楽天がソフトバンクとの延長戦を制し、首位をキープした。先発岩隈久志投手(30)が9回5安打1失点、120球を投げて10奪三振の熱投。1-1の10回1死二塁から松井稼が左中間へ勝ち越し二塁打を放った。西武も敗れ、パ・リーグで貯金があるのは楽天だけ。星野監督にとっては、いずれもリーグ優勝した99年中日、03年阪神時代に続く縁起のいいデータ。この勢いはホンモノだ!

 

現在の日本プロ野球界で最も高い制球技術を誇る投手と、最も遠くへ打球を飛ばす打者のしのぎ合いだった。同点の9回1死、岩隈とカブレラの攻防。エースは「ホームランで試合が終わる」と腹をくくり、大きく息をつくと、バットを抱え込む4番に向かった。

外角直球でカウント0-2と追い込んだ。カブレラがここから食らい付いてくる。スライダー、つり球、フォークボール。芯を食ったらジ・エンドの「マン振り」。4球ファウルでカーブを1球挟み、145キロをファウルされた後の9球目だった。

嶋のサインに4度首を振り、1度マウンドを外し、さらに3度振った。「悔いを残さないように。振らせるつもりで」選択したのは代名詞のフォークボールだった。

外角低めいっぱいに落とし込んだ。制球力を信頼しきっている嶋はミットを上から出し、収めた。続く松中もフォークを振らせた。連続空振り三振で9回を締めた。「相手もエースだし1点勝負。集中できた」と120球に納得し「みんなでもぎ取った1勝。本当にうれしい」と打線を立てたのが岩隈らしかった。

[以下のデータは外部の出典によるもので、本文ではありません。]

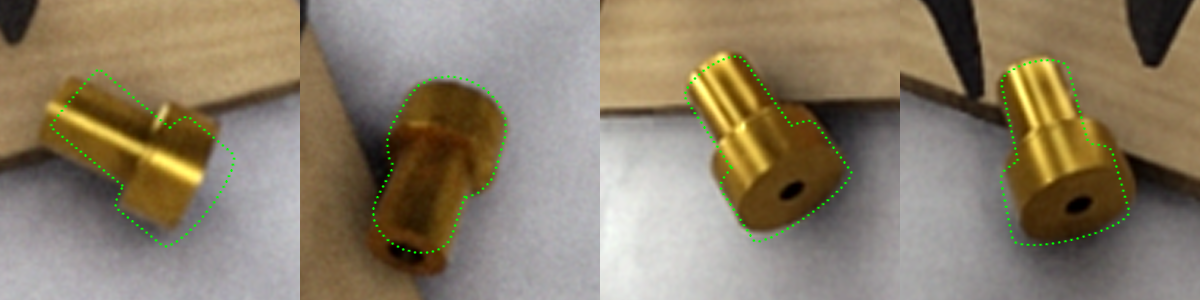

岩隈VSカブレラ。死闘はベンチに浸透した。星野監督はベンチで「低く、低くだ」と目いっぱいのジェスチャーでバッテリーを鼓舞。9回を投げ抜いた瞬間、「点取ってやらんか!」と怒号を飛ばした。勝ちどきをあげ引き揚げてくる岩隈を「クマ、ナイスピッチング!」と迎え、大きな右手で強く強く握手した。

手を握ることを大切にしている。42年前の感触を、星野監督は忘れない。

中日のルーキー時代。KO翌日の志願登板も途中降板した。青年星野仙一はロッカーで腰かけ、うなだれていた。視線の先からぬうっと、右手が出てきた。一瞬何のことか分からなかった。顔を上げると水原監督がいた。「気持ちが入ってた。お前みたいな選手がこのチームに必要なんだ」。この握手で「プロの世界でやっていける。監督を男にしたい」と誓った。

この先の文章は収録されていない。